You might have noticed there is renewed pandemonium over new coronavirus “outbreaks” seemingly popping up everywhere around the country. This is naturally stoking more panic and fear, as well as calls to lockdown communities once again.
If you are looking closely, you’ll be able to read between the pedantic propaganda lines and quickly dispel a lot of the hype being promulgated by technocrats and other opportunists. Their reporting usually follows a familiar pattern;
Step one: it starts off with a seemingly routine announcement like this, from a report by KSNV in Nevada:
“We have seen this gradual increase over the last several weeks,” said Dr. Michael Johnson, Director of Community Health with the Southern Nevada Health District.”
Quickly, it becomes clear that the “spike” in COVID cases is because of increase testing:
“In addition to increased testing and increased cases, confirmed hospitalizations have had an overall increasing trend since May 31,” Caleb Cage said.
Finally, they will sometimes reveal a crucial fact which is normally obscured from the conversation of any report of a COVID “outbreak in cases”:
“Despite the increase – the hospitals aren’t at a tipping point. Statewide hospital occupancy rates are averaging 74% capacity for all patients. ICU occupancy is averaging 69% for all patients.”
(It’s not uncommon that mainstream media coverage will contradict itself like this in the same article. This is a common propaganda technique which is designed to leave the average reader bewildered and confused)
From this very typical news report (which you could drop into the same template almost anywhere around the US or UK right now), smart readers will see that these dramatic reports of ‘cases’ do not mean much in terms of a general threat to public health. Government and mainstream media will always omit to inform the public one fundamental component which would quickly disarm any of these endless alarmist reports of COVID ‘outbreaks’ – which is that all of these ‘cases’ are not translating into the statistics which are actually important, namely, hospitalizations and deaths. This is because the overwhelming majority of COVID fatalities have been in one specific demographic: elderly people with multiple comorbidities. In fact, the odds of a young person actually being hospitalized for coronavirus are significantly less that getting in an automobile accident, while they are at greater risk of being set upon by influenza or numerous other common viruses. COVID simply doesn’t rate among the most common things which pose a serious threat to young people, or even middle aged people for that matter.

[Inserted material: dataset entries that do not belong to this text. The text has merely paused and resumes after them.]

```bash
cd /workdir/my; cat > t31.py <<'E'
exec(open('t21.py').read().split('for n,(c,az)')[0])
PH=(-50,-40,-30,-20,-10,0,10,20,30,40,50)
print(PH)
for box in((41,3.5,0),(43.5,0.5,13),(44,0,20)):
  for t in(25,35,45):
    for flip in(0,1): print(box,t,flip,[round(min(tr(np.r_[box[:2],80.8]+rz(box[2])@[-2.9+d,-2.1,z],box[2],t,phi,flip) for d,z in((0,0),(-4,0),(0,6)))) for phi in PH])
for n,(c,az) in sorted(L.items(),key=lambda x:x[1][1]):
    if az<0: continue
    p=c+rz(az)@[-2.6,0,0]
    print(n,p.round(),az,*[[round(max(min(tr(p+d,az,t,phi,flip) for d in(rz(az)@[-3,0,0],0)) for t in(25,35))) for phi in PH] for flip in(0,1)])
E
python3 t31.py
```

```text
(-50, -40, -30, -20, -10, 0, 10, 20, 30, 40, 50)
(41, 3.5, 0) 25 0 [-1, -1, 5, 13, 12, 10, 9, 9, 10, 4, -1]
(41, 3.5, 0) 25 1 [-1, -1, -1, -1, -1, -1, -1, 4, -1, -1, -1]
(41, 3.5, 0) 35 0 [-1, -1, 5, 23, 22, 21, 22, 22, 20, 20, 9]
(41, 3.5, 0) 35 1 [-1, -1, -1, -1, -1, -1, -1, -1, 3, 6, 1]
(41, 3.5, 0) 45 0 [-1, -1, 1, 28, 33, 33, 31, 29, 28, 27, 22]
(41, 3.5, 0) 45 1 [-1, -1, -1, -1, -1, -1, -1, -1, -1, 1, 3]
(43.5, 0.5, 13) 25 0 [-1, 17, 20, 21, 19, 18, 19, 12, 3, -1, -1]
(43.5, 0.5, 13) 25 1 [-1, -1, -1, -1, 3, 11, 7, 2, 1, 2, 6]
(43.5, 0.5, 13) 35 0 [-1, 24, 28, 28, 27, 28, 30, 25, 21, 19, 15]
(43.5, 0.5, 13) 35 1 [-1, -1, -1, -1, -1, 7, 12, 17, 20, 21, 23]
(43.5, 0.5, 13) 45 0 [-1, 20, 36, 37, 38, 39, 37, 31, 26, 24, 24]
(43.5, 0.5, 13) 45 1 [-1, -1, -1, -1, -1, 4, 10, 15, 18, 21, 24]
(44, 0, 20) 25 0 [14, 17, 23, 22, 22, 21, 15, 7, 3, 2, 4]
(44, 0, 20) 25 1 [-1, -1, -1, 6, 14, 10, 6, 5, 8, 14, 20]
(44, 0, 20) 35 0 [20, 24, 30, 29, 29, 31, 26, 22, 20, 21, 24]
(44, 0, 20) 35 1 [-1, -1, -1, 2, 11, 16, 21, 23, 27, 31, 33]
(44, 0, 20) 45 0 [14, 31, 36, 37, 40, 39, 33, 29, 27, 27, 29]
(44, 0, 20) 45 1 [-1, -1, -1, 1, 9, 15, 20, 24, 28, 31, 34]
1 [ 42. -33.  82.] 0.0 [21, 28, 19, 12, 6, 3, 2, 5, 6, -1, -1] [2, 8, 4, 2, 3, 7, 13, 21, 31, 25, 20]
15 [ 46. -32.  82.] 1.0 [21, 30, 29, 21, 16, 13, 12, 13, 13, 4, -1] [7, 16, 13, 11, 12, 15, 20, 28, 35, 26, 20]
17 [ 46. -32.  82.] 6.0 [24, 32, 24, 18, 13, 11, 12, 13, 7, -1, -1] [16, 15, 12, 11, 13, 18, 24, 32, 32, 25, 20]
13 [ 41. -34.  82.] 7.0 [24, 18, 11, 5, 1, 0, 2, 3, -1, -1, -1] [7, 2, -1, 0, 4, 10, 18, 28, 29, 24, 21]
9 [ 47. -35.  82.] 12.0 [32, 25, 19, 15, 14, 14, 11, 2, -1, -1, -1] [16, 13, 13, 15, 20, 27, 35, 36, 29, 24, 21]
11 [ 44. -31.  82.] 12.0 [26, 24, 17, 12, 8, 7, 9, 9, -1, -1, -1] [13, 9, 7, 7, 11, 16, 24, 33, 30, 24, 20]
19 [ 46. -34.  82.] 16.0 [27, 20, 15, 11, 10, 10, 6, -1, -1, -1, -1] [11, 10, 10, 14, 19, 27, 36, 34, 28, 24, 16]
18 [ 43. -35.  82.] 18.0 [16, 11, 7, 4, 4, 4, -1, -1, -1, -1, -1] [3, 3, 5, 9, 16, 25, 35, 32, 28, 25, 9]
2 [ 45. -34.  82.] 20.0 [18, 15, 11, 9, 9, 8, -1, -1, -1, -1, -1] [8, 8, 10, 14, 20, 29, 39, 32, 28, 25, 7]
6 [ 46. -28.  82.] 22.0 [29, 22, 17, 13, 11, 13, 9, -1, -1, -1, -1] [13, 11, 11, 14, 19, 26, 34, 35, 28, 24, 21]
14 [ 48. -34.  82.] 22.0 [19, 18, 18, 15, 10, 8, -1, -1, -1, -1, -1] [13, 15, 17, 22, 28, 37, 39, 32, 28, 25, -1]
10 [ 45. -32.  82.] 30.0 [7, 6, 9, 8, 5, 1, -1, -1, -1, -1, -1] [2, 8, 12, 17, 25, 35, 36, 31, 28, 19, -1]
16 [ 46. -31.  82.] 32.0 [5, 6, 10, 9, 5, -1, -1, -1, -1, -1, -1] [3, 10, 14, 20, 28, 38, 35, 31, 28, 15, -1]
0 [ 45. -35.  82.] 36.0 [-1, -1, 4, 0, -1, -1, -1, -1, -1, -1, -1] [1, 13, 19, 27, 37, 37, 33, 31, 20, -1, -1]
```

Medical journalist Jon Rappaport reveals where the real focus should be if the media were being honest and doing their job professionally:
The New York Times (June 27) is reporting that 43 percent of all US COVID deaths are occurring in nursing homes and other long-term care facilities for the elderly. In at least 24 states, more than 50 percent of all COVID deaths are occurring in these facilities. The Times fails to mention deaths of the elderly at hospitals or, at home, cut off from family and friends. The situation is far worse than the Times makes it out to be.
Hence, these type of graphs stoking fear over ‘cases’ among the young are almost completely meaningless:
This Government-Media propaganda strategy is merely designed to extend the life of the crisis, and also to use as a tool to intimidate local officials into imposing new regional lockdowns on demand – just as they have done this week in Leicester, England.
Remember this when reading the alarmist COVID coverage in the coming weeks and months.